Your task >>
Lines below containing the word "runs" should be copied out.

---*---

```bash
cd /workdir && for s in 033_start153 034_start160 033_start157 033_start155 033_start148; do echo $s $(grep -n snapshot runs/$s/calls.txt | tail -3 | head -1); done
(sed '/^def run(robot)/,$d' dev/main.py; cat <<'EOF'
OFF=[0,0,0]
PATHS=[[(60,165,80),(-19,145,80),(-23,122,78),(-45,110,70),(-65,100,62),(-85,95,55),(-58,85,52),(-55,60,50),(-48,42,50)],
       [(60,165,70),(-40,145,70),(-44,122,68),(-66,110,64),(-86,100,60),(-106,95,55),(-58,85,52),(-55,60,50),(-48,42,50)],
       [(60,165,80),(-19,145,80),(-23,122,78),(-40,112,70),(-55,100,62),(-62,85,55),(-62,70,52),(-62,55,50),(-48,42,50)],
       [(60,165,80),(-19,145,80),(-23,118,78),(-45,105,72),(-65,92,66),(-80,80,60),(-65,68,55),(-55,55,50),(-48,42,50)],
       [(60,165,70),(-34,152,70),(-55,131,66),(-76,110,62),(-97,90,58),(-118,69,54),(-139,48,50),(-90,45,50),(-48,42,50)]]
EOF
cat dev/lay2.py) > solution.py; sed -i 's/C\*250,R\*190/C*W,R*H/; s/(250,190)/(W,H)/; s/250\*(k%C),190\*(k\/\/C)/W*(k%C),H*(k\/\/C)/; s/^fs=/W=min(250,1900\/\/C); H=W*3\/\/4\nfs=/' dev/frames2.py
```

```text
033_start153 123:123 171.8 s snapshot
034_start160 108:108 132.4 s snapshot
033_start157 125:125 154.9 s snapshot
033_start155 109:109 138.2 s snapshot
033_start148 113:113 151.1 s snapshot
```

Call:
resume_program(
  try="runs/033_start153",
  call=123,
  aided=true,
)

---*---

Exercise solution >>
cd /workdir && for s in 033_start153 034_start160 033_start157 033_start155 033_start148; do echo $s $(grep -n snapshot runs/$s/calls.txt | tail -3 | head -1); done
  try="runs/033_start153",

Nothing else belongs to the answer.